We support them, but not like the rope that supports a hanging man. We
have to be very tactful about it." But of course they didn't support
them in the end.
A phone call from Kashtan
After I got back from Budapest, in the latter
part of July I got a phone call from Bill Kashtan. He was calling from
Bulgaria, where he and his wife had just completed a month-long
vacation. He said he had been invited to come to Moscow and wondered
whether, in light of what was happening in Czechoslovakia, it might not
be useful to drop in on Prague. I replied that it would be most
desirable, because it would give him a chance to learn first-hand about
the situation there and find out from the Czechoslovak leaders
themselves what their differences with the Soviet leaders were. I said
also that I could alert the Prague party leaders about his visit. I was
really expecting him to come. I even told the editor of the magazine and
John Gibbons and others that he was coming. A few days later, however, I
received another phone call from him, this time from Moscow. He said:
"The Soviet comrades suggested that I should not go to Prague but come
straight to Moscow." Then he added: "And they suggested that you come
and meet me here in Moscow." When I asked, "When?" he said, "Right away.
Get on a plane tomorrow."
Incidentally, the same thing happened with Henry
Winston, at that time an Afro-American leader of the Communist Party of
the United States. He was making a trip to Moscow at about the same time
and stopped in Berlin on the way, but even though the Czechoslovak party
leaders invited him to visit Prague, he did not do so; he went straight
to Moscow, undoubtedly on the advice of the Moscow leaders.
An ominous comment
So I acquired a visa next day and flew to Moscow.

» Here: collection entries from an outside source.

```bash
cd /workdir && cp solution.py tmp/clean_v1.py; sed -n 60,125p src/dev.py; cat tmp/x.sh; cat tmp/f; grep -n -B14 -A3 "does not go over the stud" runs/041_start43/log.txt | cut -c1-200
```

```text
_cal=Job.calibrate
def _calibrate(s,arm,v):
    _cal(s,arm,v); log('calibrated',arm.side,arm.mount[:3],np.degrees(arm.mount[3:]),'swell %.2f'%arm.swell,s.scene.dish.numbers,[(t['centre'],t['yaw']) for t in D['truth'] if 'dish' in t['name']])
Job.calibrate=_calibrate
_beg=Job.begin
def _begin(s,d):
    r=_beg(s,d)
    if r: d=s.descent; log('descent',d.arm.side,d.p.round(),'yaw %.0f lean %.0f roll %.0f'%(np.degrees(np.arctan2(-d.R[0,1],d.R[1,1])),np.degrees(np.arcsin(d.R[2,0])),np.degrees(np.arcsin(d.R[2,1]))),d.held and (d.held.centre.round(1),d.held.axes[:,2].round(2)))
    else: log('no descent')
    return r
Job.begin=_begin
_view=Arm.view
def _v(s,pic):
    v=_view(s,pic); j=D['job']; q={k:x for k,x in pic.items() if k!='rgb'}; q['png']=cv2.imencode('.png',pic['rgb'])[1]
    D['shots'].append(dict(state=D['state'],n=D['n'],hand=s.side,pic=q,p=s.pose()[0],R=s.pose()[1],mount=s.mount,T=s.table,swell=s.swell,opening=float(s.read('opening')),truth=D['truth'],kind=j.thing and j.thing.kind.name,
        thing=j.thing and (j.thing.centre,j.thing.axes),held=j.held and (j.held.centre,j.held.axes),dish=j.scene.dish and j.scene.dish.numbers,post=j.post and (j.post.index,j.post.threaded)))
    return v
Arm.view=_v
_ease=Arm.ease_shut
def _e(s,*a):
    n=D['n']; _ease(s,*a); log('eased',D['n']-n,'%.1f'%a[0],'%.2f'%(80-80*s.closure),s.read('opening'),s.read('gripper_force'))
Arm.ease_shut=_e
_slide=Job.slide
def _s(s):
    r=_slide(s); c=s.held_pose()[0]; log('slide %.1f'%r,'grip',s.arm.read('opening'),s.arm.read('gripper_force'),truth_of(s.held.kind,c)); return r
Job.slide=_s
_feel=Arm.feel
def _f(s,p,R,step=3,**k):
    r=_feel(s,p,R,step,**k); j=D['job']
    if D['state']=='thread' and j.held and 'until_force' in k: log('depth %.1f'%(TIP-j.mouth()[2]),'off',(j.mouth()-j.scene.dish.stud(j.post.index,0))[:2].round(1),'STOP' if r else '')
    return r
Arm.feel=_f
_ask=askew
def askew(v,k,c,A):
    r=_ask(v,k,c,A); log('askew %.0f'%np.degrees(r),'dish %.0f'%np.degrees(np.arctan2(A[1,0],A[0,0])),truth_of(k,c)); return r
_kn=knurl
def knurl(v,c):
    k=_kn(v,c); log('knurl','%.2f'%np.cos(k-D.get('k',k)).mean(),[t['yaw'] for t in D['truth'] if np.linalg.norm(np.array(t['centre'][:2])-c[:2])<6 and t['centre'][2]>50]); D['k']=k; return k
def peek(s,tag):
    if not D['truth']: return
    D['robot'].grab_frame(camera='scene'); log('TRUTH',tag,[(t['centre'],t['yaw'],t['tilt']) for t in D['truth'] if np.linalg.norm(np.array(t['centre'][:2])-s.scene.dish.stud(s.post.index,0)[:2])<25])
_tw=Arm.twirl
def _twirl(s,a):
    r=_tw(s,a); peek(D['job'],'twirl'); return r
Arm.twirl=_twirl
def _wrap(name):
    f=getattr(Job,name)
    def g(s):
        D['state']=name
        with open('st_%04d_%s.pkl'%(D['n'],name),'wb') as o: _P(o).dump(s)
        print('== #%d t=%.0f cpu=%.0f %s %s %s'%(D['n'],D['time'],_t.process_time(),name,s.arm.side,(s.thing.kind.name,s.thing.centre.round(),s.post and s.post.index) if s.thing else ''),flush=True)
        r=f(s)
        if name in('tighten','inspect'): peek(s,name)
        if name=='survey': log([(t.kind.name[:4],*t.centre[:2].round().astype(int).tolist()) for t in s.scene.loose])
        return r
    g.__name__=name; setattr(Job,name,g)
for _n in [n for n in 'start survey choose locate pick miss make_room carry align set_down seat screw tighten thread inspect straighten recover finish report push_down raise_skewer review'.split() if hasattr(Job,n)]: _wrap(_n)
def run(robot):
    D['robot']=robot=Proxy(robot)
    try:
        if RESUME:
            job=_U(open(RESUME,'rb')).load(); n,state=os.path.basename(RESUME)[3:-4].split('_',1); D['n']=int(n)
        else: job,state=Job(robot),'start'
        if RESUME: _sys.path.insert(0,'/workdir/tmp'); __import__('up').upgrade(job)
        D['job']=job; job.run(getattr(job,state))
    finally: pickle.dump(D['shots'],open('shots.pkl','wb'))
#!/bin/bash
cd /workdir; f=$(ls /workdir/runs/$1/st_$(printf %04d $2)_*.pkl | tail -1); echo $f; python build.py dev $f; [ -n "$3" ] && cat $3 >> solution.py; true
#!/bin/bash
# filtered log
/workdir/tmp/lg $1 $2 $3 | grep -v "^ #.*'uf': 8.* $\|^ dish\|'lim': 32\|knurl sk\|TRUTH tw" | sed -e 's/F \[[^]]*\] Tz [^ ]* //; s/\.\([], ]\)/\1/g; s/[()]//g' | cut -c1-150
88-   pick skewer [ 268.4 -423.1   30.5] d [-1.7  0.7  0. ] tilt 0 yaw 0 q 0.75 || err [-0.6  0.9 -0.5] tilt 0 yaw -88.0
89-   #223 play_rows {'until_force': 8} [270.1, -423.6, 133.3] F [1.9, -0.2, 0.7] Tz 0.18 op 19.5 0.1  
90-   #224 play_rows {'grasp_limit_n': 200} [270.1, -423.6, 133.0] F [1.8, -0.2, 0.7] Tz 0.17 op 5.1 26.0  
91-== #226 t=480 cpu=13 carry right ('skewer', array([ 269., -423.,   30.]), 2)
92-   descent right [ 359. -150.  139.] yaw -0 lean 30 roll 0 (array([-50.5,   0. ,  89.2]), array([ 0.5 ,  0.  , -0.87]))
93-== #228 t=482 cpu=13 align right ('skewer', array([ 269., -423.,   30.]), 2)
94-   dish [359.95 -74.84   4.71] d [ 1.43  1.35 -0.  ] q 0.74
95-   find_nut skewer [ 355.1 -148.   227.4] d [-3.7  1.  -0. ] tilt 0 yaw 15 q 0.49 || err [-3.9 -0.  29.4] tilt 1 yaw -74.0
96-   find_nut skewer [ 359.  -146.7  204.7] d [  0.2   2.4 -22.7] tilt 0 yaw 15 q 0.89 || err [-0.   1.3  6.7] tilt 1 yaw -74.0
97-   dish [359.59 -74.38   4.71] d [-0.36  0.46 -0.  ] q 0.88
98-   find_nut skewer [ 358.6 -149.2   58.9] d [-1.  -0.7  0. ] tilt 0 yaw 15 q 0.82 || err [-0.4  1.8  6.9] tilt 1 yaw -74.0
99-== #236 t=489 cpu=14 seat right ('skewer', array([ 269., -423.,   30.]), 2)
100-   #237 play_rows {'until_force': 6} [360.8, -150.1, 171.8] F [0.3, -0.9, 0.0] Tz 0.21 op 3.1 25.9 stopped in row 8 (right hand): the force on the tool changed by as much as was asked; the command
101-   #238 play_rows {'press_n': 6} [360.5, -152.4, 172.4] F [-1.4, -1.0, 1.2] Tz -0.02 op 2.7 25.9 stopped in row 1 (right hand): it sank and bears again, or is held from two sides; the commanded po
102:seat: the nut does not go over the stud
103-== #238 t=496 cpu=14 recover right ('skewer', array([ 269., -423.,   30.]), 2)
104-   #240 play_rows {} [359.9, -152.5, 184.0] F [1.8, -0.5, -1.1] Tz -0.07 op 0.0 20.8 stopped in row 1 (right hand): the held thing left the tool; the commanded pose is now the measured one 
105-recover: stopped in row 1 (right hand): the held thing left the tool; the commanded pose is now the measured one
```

There Kashtan and a Soviet Central Committee representative tried to
convince me that what was happening in Czechoslovakia was a
counter-revolution and I shouldn't support it. But I said, "Look, I've
been there. I've seen what is going on. There's nothing
counterrevolutionary about it. It's a genuine reform movement." So they
didn't get anywhere with me. Next morning, Kashtan and his wife were
taking a plane back to Canada, and I was asked to come to the airport.
We got to the airport at 6:00 a.m. where, while we were having the usual
VIP breakfast, the Soviet party official again tried, as tactfully as he
could, to win me over to their side and again got nowhere.
After breakfast we all went out on the tarmac and
saw the Kashtans off, at which point he turned to me and said, "We
didn't want Bill to go to Prague, because we didn't know whether our
tanks would be there at the time." This was in July, a month before the
eventual invasion of Czechoslovakia on August 21st. The significance of
the remark didn't really hit me until later, when the tanks really did
come. I suppose that in my mind the idea of such an invasion was just
unthinkable.
As for the actual invasion on August 21, there
are so many things I could say about it, how the Soviet troops behaved,
how the people reacted, and so on. I won't go into details about it now.